今年のスペインは記録的猛暑と乾燥した夏だったもんでブドウは甘いのだが果汁が少なく、その上、実割れも多かったようで、ラ・マンチャ地方などの大きなブドウ酒工場はうんと早めに摘み取ってしまったところもあるようだ。わしの好きなペーニャ・デ・フランシアの山中も例年より早く、2日前に久しぶりの秋を楽しみに出かけてみたらちょうど収穫の真っ最中だった。

毎年この季節は個展で日本へ帰っているのでスペインに長く住んでいるわりに「秋」を知らないのやな。それで今回はじめて本格的ブドウの紅葉を満喫し感動したというもの。緑・黄緑・橙・朱・濃赤・茶に黒まで混合した大自然の色彩に脱帽。わしの創り出す色なんて恥かしくて大自然には見せられたもんじゃない…と改めて反省させられたねー。

カシやクリ、雑木に囲まれ、岩だらけの急斜面にへばりついたミランダ村は、家ごとにブドウ酒仕込み用カシ樽に水を張って「たが」の弛みを戻すために道に転がしている。段々の多いせこ路を通ると5軒に1軒ほどの割合でブドウつぶしをやっている。

ブドウは摘み取った日に潰して仕込んでしまうのだが、足で踏みつぶすのは一番軟らかくブドウの皮を破裂させ、手間がかかるけれど最高のワインができるんやそうや。足の力配分は踊りの要領だ…なんて踏み続け、飲み続けながら、去年のやつだが旨いぞと強引に飲まされたりしてな。ちょっぴりお世辞も含めて「いけるなー」と言ったばっかりに、5リッター入り水ボトルの再利用で満タンの赤を持ち帰るはめとなったよ。

村共同の泉でおばさんがカシ樽から赤ワインを路にドボドボと流して捨てている。
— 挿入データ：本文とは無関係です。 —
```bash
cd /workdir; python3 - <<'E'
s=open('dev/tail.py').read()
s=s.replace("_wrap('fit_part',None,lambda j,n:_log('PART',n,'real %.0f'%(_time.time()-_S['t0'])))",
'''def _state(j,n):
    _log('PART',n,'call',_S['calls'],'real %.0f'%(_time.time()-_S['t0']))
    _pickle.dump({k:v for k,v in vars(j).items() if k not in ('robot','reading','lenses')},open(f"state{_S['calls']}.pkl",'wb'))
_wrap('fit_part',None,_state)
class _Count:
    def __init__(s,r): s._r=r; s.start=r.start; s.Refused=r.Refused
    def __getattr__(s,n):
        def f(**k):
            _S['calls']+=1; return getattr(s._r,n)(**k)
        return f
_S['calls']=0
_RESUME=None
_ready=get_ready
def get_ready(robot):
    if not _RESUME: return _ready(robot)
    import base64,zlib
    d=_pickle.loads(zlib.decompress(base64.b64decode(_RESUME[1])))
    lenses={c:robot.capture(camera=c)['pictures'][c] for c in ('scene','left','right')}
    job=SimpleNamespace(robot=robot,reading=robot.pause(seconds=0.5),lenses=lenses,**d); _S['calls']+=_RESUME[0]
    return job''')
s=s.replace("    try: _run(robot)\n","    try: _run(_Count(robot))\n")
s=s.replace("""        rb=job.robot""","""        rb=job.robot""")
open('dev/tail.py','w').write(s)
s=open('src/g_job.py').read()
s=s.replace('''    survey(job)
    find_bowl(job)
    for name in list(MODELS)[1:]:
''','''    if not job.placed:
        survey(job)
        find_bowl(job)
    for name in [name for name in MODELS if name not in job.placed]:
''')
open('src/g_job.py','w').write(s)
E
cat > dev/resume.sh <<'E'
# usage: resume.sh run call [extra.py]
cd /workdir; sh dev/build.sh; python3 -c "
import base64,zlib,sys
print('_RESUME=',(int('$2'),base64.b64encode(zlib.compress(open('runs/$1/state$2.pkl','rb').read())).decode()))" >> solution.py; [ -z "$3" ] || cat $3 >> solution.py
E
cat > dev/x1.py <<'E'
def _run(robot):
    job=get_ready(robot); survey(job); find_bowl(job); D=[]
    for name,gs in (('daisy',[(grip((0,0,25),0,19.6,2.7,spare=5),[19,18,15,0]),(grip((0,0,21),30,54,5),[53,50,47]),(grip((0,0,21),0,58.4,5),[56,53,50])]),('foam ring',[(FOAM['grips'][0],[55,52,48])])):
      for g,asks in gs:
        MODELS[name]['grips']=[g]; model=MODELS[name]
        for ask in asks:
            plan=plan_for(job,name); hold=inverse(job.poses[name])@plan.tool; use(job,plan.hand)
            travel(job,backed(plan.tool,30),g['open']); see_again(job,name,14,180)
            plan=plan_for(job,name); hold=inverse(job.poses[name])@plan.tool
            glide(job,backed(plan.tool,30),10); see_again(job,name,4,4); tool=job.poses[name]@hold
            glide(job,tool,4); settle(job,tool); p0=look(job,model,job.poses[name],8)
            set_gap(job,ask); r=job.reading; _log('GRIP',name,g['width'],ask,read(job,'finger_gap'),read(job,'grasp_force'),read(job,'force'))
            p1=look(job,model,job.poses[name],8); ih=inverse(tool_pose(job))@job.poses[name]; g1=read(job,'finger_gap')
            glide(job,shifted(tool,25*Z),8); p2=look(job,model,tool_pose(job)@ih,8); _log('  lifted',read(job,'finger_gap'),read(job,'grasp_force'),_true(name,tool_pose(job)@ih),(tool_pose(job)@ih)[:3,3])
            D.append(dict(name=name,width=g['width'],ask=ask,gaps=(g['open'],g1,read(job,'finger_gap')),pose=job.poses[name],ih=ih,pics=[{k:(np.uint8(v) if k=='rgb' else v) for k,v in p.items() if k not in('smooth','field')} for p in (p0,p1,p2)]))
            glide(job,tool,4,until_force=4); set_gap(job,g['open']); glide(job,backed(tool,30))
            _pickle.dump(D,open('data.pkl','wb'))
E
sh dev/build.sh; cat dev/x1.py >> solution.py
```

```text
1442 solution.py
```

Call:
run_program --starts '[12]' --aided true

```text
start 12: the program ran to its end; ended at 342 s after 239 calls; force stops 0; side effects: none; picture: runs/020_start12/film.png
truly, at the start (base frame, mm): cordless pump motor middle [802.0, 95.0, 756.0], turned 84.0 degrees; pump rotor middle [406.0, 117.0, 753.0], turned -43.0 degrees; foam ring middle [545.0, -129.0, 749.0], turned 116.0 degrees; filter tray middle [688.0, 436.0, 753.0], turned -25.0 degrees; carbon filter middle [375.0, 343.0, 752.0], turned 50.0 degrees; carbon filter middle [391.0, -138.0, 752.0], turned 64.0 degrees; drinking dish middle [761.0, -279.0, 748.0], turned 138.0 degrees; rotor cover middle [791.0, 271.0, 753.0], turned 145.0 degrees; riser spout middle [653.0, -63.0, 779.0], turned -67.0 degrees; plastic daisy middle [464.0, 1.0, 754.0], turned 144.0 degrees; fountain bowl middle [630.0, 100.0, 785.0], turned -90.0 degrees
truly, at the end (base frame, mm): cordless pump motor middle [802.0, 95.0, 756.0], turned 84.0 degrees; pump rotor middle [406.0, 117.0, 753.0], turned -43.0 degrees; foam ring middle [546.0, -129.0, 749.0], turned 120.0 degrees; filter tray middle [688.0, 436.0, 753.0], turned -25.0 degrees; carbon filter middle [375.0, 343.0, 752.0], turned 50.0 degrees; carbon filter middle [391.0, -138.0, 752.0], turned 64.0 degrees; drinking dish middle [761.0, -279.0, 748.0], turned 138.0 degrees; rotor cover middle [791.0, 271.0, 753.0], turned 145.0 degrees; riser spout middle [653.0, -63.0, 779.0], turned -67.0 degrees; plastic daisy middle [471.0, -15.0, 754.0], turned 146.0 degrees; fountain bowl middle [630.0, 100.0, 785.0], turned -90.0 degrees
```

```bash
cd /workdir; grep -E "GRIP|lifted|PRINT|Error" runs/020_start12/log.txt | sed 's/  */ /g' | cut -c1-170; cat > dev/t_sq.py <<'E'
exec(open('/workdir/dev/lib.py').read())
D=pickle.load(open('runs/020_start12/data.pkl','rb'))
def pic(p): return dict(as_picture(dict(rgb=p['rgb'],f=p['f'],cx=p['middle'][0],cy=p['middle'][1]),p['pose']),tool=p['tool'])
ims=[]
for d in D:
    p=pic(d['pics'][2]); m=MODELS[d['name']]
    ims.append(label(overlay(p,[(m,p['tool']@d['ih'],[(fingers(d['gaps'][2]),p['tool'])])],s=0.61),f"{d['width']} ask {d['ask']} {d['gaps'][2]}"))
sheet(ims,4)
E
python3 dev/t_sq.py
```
思わず「どうしたんです?」と声を掛けてみた。カシ樽より押し出しの良いそのおばさんははき捨てるように答えたね。

「こんなもんは酢だよ。屑ブドウを手間賃にもらったってワインなんかできやしないよ…!」

生酔いの頭を一発ガーンとやられたショックをまたまた味わされたねー。乏しくともブドウ畑持ちは村の旦那衆たちよ。村に入った時の甘酸っぱい芳香が急にすえたにおいに変わっちゃったねー。